A agressão ocorreu com um
relho – espécie de chicote com tiras de couro usado para domar animais no campo – e teria sido motivada após a publicação na internet de uma foto do
carro do parlamentar ocupando uma vaga para deficientes físicos, em frente à Câmara Municipal.
Nesta segunda-feira (4), a comissão
processante criada para tratar do assunto definiu que Brissow terá a função de vereador suspensa por 30 dias, com a perda do salário e subsídios
correspondentes. Além disso, ele deverá retratar-se em plenário e receberá uma advertência por escrito. A punição foi aprovada por
unanimidade.
A comissão formada no Legislativo de Entre-Ijuís entendeu que não houve quebra de decoro parlamentar, já que o fato ocorreu fora
da Casa e que a agressão está sendo investigada pela Justiça. O vereador pode recorrer judicialmente da medida.
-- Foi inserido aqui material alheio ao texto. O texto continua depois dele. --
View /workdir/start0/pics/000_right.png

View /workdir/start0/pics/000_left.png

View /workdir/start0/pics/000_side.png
O G1 tentou entrar em contato com o
vereador. Brissow não estava na Câmara na tarde desta terça-feira (5) e não atendeu as ligações feitas para o seu telefone celular.
Relembre o caso
À época, o presidente do Conselho Municipal de Trânsito do município, Nahin Santos, entregou
à polícia fotos das marcas dos golpes de relho e passou por exame de corpo de delito. O objeto foi apreendido.
O servidor conta ter ficado com ferimentos no
braço porque defendeu das agressões, que partiram do vereador César Eduardo Brissow (DEM). "Eu estava conversando com dois moradores sobre o trânsito quando
levantei a cabeça e visualizei que vinha uma pessoa, e daí ele somente deu um grito e já veio com um relho. De pronto, já levantei o braço e me
defendi", conta Nahin.
Brissow reconheceu ter agredido Nahin, e justificou ter se irritado após o servidor ter publicado na internet uma foto do carro do
parlamentar ocupando metade de uma vaga para deficientes físicos, em frente à Câmara Municipal.
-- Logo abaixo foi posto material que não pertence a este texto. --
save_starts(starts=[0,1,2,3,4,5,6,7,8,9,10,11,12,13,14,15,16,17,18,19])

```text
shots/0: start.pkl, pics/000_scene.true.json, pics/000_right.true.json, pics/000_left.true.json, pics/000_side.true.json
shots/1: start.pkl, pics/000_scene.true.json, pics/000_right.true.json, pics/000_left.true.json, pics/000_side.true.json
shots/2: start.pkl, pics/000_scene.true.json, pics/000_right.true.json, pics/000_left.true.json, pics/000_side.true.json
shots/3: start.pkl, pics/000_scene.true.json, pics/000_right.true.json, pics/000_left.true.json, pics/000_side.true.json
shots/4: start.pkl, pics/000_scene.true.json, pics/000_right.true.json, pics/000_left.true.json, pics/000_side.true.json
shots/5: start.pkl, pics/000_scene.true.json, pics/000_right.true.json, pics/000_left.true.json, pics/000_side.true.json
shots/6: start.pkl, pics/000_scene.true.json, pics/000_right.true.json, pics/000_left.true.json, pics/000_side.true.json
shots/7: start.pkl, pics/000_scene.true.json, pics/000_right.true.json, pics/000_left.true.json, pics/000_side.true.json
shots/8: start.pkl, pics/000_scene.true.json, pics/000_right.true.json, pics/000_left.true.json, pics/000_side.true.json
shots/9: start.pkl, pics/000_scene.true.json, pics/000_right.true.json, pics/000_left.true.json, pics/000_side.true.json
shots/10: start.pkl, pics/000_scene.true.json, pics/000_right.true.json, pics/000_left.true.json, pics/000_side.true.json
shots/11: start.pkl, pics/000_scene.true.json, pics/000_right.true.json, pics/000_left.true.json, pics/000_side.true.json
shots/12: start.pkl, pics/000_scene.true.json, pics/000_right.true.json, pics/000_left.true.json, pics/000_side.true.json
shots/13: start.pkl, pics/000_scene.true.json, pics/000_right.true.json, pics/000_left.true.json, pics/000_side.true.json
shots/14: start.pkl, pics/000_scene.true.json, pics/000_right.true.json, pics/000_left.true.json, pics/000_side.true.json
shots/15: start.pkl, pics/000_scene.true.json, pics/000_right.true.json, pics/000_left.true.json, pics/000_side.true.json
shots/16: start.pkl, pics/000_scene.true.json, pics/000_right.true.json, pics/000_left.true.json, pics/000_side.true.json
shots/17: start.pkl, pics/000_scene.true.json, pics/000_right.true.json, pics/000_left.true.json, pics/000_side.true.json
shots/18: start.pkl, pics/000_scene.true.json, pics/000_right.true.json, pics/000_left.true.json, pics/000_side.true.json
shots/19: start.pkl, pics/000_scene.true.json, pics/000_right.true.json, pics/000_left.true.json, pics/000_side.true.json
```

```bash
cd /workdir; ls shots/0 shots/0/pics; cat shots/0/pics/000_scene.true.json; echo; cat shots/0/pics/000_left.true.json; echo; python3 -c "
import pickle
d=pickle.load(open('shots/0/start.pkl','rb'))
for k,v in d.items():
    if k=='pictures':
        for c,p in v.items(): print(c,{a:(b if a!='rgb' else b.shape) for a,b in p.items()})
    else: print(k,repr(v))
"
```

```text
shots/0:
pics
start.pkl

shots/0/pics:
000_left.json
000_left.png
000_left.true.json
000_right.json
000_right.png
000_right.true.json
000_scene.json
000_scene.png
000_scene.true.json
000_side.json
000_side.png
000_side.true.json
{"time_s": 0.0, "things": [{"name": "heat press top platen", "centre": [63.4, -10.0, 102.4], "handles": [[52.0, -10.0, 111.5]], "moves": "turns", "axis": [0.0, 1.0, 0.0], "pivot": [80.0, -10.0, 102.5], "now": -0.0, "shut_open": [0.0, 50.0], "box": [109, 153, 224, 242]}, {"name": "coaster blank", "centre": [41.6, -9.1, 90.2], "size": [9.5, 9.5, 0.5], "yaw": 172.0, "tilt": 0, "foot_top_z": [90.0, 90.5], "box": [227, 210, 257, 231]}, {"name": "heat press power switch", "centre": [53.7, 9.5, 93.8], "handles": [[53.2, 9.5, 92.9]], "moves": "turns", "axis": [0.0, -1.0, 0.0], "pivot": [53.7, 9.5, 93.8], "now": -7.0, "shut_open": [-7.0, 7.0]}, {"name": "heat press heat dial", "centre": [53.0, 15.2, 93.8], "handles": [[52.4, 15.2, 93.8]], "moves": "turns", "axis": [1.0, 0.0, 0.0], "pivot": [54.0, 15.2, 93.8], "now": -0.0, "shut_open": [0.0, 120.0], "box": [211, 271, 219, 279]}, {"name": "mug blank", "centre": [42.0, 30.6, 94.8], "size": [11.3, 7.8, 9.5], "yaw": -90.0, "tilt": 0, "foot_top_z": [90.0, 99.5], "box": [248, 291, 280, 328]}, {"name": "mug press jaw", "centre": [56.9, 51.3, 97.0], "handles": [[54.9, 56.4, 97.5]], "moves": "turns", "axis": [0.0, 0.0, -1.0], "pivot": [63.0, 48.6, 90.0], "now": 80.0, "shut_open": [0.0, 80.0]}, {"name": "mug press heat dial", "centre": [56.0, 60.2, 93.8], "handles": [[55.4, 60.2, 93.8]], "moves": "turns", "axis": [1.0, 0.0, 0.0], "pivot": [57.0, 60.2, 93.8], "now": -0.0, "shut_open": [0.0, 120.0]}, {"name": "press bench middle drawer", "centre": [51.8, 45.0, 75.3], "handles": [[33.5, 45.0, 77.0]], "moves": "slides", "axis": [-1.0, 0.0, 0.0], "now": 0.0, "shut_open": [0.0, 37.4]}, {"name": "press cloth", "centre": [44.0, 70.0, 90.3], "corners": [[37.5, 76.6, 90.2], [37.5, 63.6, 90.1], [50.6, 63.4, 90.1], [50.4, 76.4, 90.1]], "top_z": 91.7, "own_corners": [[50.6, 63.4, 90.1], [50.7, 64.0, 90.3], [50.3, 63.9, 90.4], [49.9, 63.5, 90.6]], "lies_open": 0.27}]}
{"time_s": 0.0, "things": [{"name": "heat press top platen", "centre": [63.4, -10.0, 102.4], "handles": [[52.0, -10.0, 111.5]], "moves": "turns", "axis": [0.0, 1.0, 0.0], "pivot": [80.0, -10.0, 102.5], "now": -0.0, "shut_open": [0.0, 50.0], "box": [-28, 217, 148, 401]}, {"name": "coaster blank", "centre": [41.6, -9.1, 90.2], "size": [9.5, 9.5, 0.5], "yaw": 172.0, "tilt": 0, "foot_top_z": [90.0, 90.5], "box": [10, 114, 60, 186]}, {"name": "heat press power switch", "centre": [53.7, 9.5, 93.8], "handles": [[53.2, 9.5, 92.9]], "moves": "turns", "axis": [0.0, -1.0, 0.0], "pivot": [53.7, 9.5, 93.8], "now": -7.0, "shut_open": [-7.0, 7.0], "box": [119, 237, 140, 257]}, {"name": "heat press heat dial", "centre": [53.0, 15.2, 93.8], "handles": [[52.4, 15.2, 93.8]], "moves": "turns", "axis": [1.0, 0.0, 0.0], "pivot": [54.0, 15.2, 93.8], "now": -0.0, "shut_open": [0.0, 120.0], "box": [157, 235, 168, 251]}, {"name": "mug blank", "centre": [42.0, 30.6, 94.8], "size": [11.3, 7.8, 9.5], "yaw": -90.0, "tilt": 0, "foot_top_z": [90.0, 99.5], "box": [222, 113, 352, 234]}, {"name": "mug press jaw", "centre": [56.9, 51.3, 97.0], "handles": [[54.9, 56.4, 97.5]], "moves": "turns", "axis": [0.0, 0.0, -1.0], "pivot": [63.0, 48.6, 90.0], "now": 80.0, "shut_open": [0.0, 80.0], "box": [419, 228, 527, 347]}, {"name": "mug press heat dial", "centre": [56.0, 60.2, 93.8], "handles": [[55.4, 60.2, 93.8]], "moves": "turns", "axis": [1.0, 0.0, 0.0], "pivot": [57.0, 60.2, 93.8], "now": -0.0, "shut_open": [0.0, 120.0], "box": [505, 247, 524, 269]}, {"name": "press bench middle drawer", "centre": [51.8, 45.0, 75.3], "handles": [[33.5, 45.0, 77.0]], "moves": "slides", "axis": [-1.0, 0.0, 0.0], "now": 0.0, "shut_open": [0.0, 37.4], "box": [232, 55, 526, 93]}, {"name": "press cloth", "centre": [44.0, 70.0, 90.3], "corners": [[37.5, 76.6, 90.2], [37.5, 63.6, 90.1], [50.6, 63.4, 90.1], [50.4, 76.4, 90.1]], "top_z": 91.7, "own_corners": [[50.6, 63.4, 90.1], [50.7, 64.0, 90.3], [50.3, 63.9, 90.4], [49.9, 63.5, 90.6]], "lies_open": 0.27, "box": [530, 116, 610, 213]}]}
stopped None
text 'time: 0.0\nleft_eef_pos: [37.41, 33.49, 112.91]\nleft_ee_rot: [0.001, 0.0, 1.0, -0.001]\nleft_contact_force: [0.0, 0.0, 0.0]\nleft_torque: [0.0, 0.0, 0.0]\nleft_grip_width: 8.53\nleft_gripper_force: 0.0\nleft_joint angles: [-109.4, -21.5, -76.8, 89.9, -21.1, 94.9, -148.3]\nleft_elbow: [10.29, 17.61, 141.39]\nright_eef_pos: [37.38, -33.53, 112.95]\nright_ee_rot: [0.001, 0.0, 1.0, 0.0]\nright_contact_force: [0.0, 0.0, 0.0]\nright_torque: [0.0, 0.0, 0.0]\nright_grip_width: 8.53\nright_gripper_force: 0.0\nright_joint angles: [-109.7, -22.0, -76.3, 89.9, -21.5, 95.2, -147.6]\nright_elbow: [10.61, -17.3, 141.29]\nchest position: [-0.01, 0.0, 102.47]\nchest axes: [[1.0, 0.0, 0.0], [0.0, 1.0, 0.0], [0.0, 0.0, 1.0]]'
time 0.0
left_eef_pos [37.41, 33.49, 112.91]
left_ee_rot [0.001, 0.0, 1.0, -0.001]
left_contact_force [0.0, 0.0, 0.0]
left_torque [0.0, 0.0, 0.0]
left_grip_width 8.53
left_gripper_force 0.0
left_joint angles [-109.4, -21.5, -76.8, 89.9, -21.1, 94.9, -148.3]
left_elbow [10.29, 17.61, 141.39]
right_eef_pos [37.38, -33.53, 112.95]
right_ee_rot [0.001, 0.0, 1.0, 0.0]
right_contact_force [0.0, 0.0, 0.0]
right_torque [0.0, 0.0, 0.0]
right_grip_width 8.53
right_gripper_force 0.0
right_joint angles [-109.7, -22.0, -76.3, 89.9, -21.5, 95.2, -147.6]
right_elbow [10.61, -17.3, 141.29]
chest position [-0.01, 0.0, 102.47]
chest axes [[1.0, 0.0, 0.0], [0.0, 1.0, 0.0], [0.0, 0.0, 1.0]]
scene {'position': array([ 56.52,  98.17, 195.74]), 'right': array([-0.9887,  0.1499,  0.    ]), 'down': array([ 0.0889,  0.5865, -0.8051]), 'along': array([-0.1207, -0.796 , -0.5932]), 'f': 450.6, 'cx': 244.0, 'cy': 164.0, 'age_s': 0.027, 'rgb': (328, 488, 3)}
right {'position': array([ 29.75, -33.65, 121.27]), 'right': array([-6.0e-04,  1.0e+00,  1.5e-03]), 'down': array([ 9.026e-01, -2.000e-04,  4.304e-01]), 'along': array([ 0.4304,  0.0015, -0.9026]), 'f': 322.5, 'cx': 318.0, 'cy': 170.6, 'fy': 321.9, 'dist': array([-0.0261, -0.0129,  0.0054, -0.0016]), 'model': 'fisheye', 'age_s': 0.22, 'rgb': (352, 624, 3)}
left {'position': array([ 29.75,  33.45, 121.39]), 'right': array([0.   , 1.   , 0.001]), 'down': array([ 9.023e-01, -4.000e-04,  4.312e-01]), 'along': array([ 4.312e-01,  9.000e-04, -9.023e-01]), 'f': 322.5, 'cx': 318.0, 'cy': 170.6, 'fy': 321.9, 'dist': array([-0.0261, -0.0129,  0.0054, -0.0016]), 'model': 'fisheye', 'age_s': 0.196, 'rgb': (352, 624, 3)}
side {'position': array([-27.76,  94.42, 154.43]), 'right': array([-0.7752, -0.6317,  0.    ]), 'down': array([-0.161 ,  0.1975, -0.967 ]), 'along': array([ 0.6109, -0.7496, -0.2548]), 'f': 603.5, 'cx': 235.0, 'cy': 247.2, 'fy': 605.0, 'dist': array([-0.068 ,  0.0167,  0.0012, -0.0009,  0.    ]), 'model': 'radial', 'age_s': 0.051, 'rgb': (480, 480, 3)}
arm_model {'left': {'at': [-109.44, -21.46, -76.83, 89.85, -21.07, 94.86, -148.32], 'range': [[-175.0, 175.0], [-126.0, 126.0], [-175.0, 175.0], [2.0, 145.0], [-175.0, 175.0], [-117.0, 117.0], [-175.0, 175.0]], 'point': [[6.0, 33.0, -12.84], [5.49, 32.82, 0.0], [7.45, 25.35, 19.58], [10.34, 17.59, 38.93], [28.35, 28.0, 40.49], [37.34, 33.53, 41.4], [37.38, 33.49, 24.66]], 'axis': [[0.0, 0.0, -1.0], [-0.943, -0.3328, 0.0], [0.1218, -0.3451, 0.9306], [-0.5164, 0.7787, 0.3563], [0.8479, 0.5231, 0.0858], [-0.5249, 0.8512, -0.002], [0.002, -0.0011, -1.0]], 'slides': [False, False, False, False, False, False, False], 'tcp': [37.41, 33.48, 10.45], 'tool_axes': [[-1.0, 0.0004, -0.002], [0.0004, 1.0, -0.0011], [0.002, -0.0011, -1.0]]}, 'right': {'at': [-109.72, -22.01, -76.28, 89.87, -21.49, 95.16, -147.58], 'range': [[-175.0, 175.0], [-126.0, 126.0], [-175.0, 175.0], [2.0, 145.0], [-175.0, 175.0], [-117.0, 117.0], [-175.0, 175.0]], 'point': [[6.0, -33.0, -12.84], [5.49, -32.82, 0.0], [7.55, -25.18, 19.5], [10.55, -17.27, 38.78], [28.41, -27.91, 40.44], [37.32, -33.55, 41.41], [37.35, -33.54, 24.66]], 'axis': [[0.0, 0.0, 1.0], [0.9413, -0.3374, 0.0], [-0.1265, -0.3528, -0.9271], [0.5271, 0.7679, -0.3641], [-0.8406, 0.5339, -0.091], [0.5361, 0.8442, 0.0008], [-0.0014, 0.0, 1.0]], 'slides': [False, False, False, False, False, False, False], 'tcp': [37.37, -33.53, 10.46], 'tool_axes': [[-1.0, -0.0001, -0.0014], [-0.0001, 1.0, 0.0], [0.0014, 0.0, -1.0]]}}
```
"Ele tem postado coisas dos meus colegas
vereadores e da minha pessoa, sempre tentando denegrir os vereadores e a Câmara. Isso foi acumulando. Na hora, eu tinha um relho. Nunca usei arma na minha vida, então
‘passei a mão’ no relho e resolvi dar ‘umas puxadas’ nele para ele não fazer mais esse tipo de atitude", disse o vereador após a
agressão, em
outubro de 2015.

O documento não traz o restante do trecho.